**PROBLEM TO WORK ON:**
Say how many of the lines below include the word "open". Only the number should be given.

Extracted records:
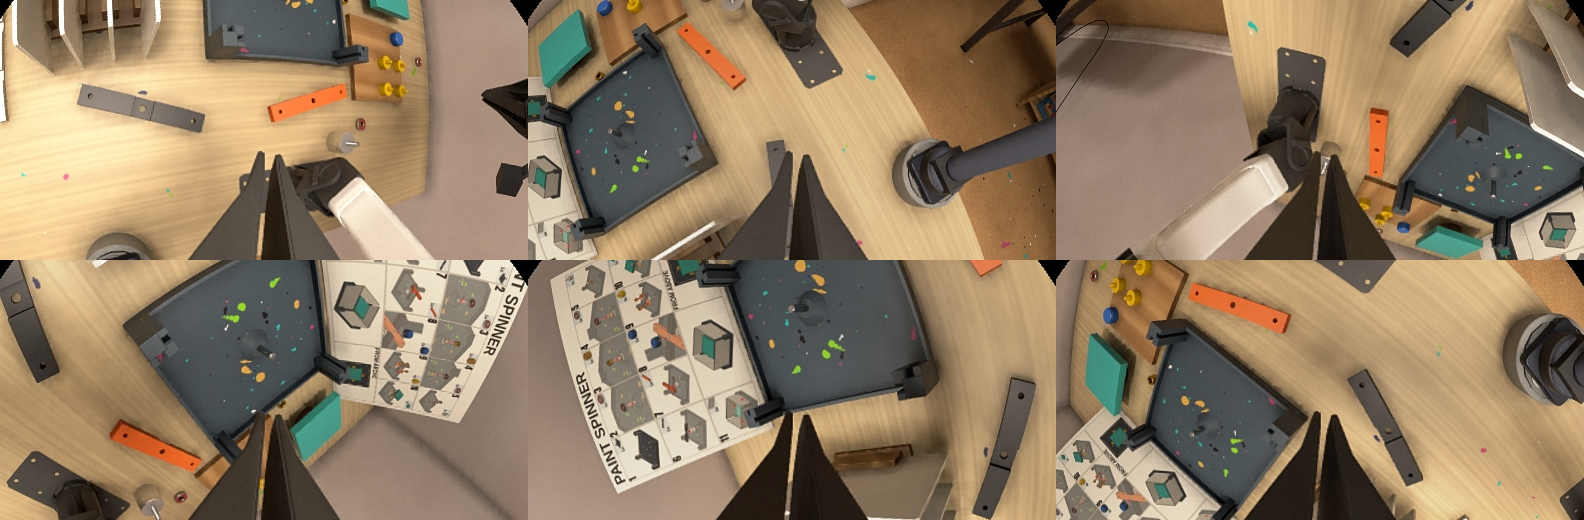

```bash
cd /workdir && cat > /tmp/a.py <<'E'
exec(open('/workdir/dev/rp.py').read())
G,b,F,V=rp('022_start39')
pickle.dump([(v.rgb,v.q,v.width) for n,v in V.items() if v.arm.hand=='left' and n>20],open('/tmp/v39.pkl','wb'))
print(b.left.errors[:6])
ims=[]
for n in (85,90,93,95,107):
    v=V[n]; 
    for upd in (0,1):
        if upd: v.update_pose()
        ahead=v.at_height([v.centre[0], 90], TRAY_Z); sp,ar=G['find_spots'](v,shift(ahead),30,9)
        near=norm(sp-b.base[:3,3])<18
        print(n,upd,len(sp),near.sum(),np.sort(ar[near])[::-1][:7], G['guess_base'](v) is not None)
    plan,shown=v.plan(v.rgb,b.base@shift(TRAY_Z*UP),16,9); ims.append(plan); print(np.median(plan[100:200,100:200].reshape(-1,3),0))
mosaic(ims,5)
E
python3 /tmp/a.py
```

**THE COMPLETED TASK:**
2